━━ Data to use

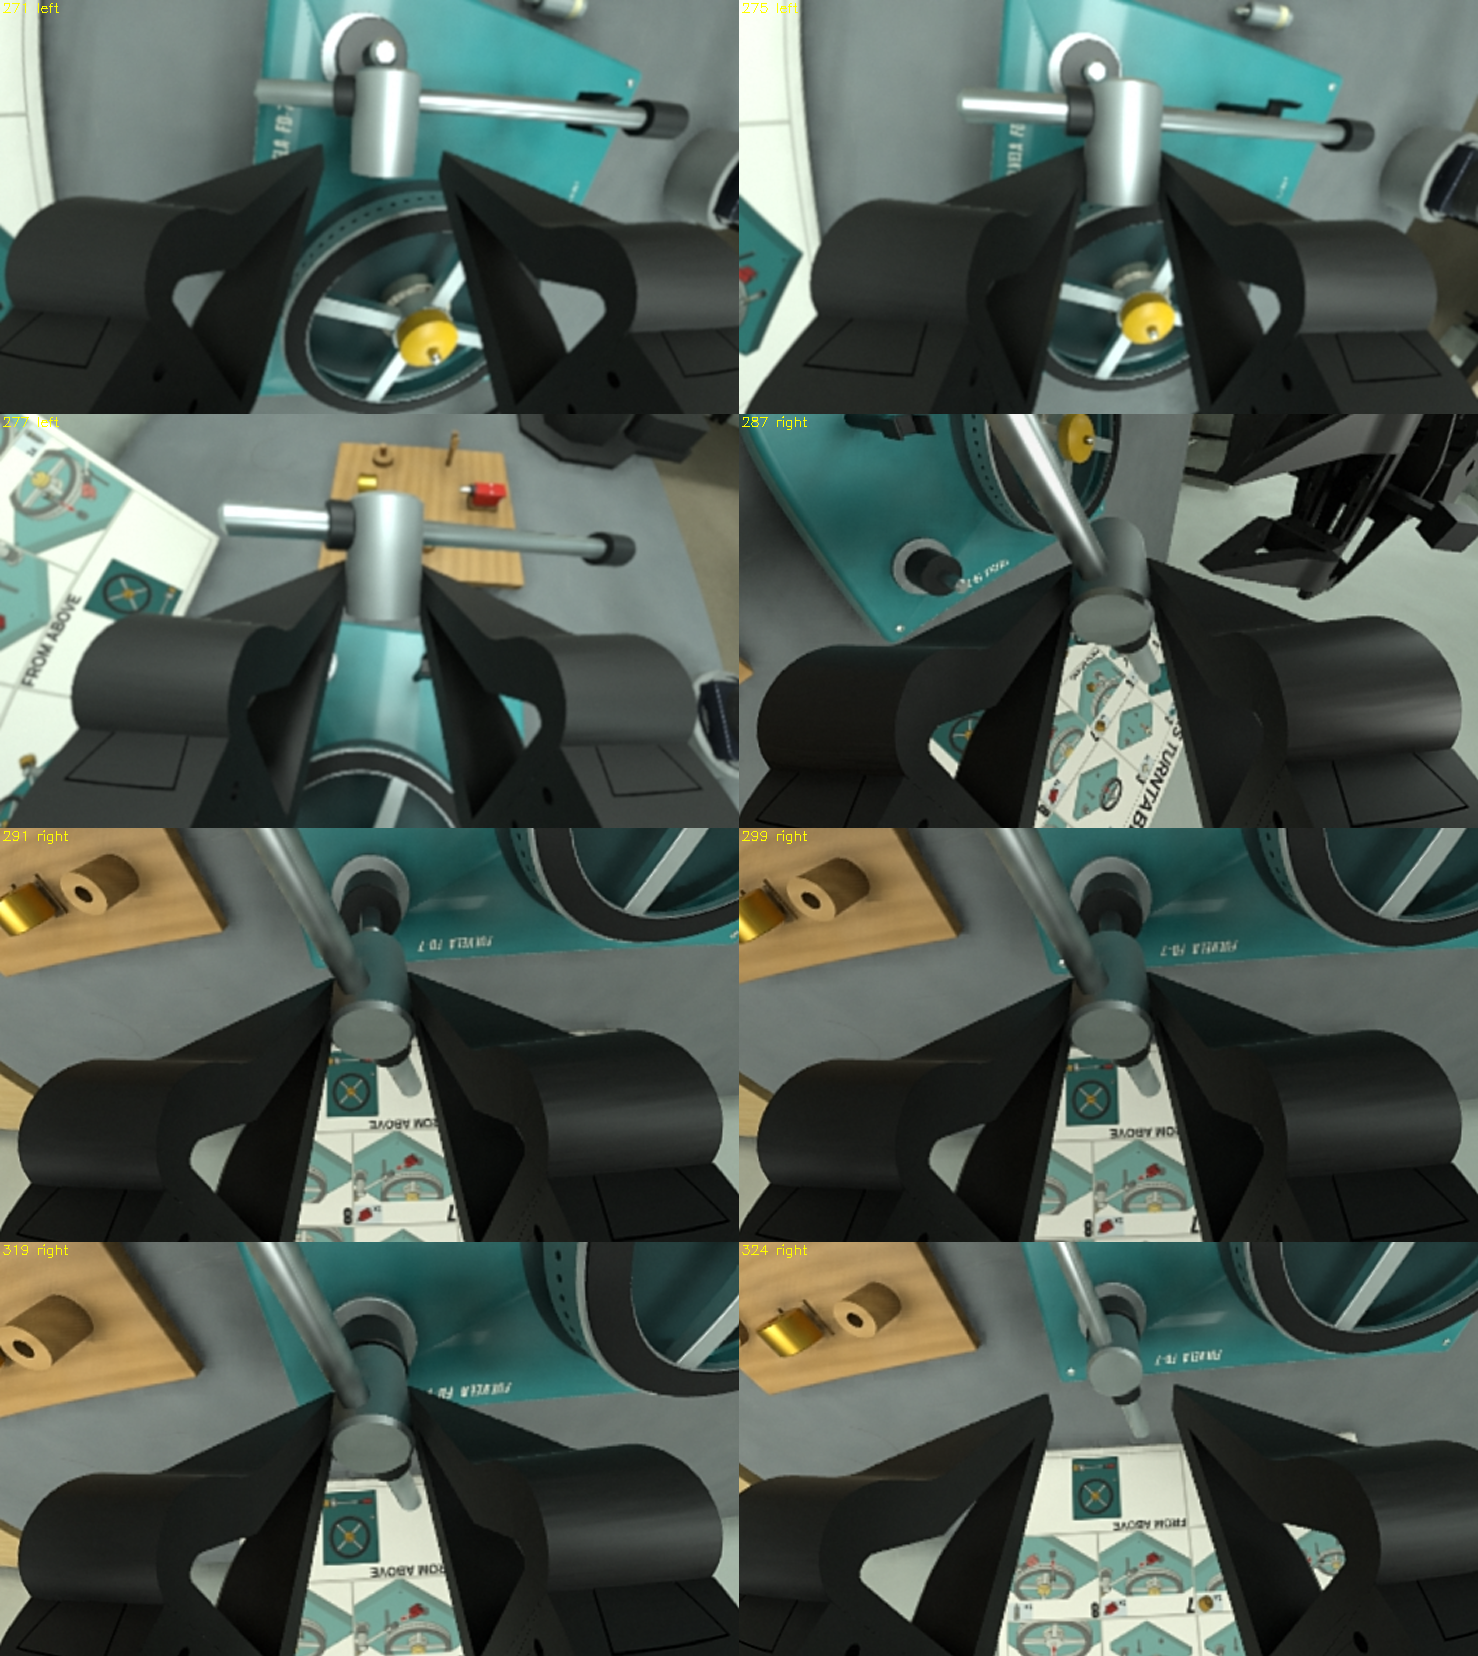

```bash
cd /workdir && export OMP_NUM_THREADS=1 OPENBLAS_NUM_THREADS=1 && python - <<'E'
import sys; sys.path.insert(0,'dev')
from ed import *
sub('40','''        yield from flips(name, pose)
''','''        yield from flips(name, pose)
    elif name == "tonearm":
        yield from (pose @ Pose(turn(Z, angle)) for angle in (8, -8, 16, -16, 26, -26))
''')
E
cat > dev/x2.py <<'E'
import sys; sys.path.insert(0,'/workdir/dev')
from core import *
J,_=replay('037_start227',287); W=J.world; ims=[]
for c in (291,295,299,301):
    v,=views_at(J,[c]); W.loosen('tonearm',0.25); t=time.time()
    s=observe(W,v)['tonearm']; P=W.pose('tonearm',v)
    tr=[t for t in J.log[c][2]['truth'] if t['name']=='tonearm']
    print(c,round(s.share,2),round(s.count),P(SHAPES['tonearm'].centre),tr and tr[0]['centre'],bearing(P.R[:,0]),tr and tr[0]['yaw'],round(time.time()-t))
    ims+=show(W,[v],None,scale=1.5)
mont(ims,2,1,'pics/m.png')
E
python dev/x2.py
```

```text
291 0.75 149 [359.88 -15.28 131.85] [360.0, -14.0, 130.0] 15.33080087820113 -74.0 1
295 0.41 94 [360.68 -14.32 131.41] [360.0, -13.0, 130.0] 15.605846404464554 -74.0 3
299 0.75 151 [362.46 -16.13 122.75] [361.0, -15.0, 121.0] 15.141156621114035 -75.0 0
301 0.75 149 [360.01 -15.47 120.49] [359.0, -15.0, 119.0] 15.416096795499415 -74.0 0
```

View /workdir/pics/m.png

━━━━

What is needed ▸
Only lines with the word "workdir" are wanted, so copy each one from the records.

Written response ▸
cd /workdir && export OMP_NUM_THREADS=1 OPENBLAS_NUM_THREADS=1 && python - <<'E'
import sys; sys.path.insert(0,'/workdir/dev')
View /workdir/pics/m.png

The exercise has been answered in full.